In his words “They sit in Abuja and decide what happens in our region, yet we are not part of the oil governance of our own resources”.
He explained that marginal fields, though considered uneconomical by major oil firms, remain viable for indigenous operators, adding that their allocation had continued to fuel grievances in the Niger Delta.
The IYC scribe also warned of the implications of directional drilling, describing it as a growing threat to host communities.
“There could be oil wells in your community, and somebody elsewhere could be drilling that oil without your knowledge,” he cautioned.

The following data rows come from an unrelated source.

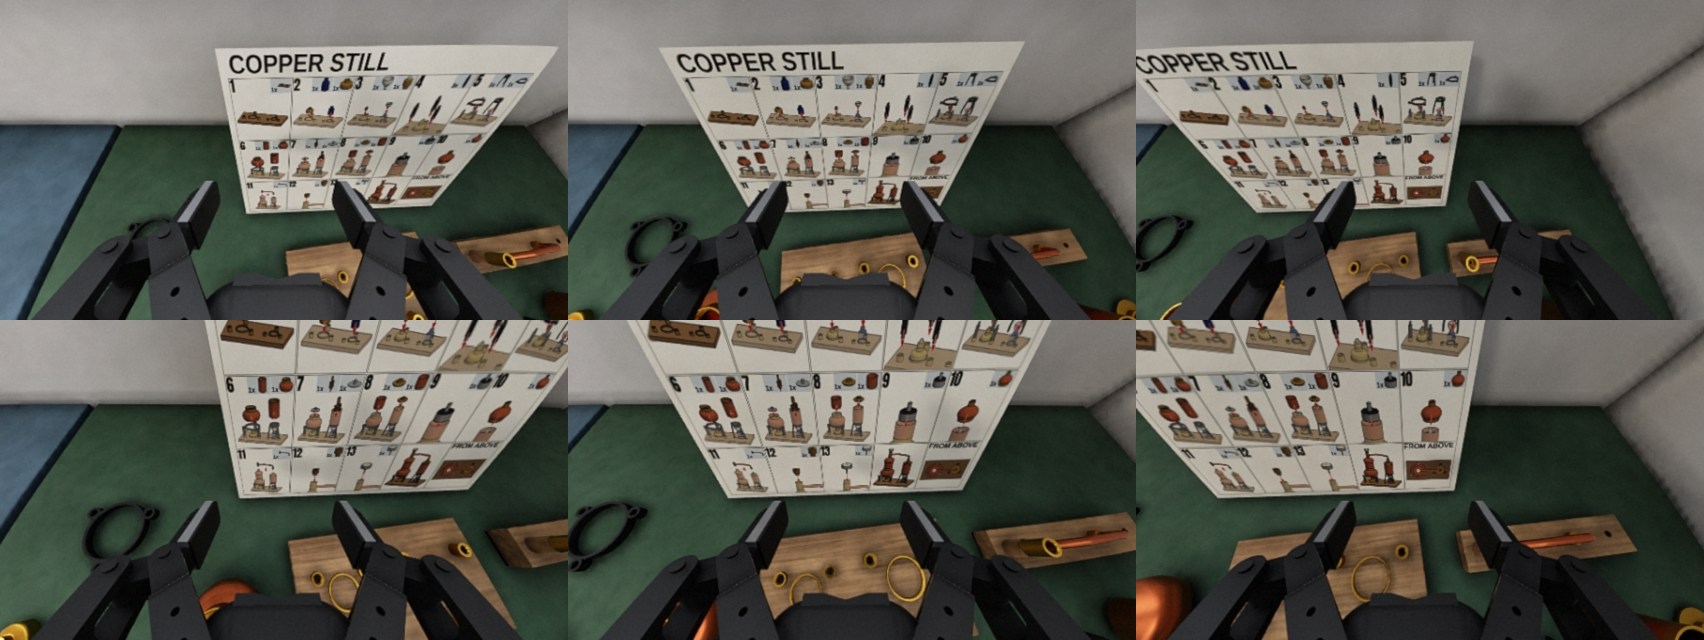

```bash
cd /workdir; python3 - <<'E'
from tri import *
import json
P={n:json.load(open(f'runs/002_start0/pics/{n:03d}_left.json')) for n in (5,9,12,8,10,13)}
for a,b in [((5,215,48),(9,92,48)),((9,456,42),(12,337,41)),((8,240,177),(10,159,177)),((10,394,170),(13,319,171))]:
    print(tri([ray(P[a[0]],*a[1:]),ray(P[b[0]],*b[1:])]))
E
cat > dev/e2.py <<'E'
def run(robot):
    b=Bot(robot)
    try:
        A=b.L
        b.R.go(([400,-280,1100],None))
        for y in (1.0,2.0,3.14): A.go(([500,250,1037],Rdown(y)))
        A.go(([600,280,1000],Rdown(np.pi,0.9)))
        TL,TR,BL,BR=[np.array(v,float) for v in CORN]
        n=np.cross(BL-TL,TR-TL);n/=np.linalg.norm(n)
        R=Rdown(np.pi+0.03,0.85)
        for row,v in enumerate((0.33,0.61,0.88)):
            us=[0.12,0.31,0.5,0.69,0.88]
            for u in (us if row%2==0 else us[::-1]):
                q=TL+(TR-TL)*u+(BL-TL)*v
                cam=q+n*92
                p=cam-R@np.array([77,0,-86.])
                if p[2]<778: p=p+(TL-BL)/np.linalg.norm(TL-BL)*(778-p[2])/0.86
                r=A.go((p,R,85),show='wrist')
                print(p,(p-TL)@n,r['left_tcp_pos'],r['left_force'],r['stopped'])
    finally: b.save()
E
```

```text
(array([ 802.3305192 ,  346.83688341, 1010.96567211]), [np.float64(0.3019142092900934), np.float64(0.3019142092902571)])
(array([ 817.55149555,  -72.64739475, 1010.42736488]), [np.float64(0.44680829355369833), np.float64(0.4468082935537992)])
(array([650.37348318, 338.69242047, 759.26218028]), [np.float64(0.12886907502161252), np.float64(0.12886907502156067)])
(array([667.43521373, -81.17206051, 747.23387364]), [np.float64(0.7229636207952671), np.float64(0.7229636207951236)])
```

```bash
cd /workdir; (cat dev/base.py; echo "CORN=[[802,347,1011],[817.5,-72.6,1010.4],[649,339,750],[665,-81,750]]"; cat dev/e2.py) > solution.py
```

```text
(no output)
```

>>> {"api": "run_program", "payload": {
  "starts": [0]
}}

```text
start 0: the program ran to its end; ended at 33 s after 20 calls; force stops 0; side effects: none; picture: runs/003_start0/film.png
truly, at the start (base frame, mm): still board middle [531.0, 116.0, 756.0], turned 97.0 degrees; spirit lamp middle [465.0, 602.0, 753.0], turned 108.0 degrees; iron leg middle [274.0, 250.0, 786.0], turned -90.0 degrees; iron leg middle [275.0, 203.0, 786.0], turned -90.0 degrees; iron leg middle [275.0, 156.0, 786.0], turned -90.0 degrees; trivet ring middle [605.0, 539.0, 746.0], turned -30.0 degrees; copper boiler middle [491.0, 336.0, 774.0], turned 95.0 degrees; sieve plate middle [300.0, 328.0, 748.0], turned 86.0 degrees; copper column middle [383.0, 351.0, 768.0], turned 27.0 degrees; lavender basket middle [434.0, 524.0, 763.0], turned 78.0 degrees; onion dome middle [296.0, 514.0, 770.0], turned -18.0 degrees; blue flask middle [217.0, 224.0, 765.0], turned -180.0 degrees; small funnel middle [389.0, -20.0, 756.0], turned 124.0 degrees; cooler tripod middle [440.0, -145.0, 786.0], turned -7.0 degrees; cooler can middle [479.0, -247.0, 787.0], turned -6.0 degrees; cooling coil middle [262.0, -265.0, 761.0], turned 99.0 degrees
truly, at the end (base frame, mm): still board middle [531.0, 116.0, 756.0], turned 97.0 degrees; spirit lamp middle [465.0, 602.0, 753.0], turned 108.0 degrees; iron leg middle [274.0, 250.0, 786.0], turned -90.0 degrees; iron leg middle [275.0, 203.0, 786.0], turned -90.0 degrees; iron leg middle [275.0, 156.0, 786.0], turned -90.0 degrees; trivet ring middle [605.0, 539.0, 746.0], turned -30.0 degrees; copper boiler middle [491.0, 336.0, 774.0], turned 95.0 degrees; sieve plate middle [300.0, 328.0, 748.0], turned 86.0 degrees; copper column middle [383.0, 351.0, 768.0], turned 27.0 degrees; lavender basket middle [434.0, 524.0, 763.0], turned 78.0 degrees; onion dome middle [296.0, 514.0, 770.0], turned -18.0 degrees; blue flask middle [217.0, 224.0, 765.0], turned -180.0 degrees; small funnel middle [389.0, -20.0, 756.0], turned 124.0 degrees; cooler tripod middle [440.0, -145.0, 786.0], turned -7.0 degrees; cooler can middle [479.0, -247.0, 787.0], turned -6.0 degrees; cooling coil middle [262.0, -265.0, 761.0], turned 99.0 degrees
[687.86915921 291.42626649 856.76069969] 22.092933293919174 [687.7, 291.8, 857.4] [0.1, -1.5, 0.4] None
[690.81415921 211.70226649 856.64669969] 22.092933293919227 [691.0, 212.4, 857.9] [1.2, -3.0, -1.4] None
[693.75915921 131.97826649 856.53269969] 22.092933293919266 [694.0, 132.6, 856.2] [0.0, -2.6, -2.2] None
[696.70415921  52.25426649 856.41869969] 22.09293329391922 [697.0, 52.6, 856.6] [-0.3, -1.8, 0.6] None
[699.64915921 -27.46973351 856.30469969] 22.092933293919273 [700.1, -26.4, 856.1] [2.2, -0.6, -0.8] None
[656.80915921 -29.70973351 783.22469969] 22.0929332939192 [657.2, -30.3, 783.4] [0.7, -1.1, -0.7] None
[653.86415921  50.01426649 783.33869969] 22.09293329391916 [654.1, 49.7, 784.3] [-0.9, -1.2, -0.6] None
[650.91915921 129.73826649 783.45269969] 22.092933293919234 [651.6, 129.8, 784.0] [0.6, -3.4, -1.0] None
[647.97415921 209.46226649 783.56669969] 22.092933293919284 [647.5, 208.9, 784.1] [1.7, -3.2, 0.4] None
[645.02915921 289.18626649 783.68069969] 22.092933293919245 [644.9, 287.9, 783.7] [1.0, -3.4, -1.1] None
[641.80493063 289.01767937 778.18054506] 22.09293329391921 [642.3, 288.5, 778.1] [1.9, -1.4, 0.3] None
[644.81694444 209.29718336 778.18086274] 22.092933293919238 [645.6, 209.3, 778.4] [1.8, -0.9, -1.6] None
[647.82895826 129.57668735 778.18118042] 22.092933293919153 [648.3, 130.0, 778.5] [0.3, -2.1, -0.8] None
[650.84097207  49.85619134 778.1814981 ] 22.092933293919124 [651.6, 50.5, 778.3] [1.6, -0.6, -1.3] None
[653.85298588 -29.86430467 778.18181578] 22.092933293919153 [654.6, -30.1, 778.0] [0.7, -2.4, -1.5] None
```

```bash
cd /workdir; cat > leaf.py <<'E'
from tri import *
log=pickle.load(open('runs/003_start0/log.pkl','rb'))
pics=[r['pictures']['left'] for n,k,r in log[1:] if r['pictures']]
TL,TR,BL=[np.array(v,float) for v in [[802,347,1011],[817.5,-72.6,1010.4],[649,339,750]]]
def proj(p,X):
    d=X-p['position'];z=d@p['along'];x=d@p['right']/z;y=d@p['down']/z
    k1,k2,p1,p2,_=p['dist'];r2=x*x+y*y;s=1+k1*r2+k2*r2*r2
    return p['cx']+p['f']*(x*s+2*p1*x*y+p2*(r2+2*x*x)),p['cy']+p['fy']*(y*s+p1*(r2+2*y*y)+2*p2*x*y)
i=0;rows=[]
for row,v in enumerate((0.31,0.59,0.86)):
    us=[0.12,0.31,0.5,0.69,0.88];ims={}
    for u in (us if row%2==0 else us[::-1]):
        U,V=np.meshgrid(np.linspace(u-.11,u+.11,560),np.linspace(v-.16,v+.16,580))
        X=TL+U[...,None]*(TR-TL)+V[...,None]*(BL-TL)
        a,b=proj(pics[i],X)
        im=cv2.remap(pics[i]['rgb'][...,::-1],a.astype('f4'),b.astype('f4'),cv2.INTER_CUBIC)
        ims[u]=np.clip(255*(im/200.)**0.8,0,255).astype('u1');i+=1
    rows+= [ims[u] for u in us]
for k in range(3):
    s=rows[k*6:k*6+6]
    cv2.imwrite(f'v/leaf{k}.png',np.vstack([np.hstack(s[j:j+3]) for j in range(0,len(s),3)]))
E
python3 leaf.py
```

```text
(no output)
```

On environmental concerns, Nangi-Obu condemned the persistent gas flaring in the region, blaming both international and local operators for failing to invest in gas processing infrastructure.
He, however, commended Pipeline Infrastructure Nigeria Limited for its engagement with host communities.
“Pipeline Infrastructure Nigeria Limited is doing the right thing by engaging stakeholders. Not all companies are doing what they are doing,” he stated.
Traditional rulers at the meeting, further acknowledged improvements linked to the company’s activities in their areas.
The Eze Ekpeye-Logbo, King Kevin Anugwo, represented by Dr Patricia Ogbonnaya, noted that “aquatic life that disappeared due to pollution is gradually returning,” attributing the development to improved environmental conditions.
Similarly, Chairman of the K-Dere Council of Chiefs, Chief Batom Mitee, said, “There is now peace in our community,” stressing,  increased oil production must translate into tangible benefits for host communities.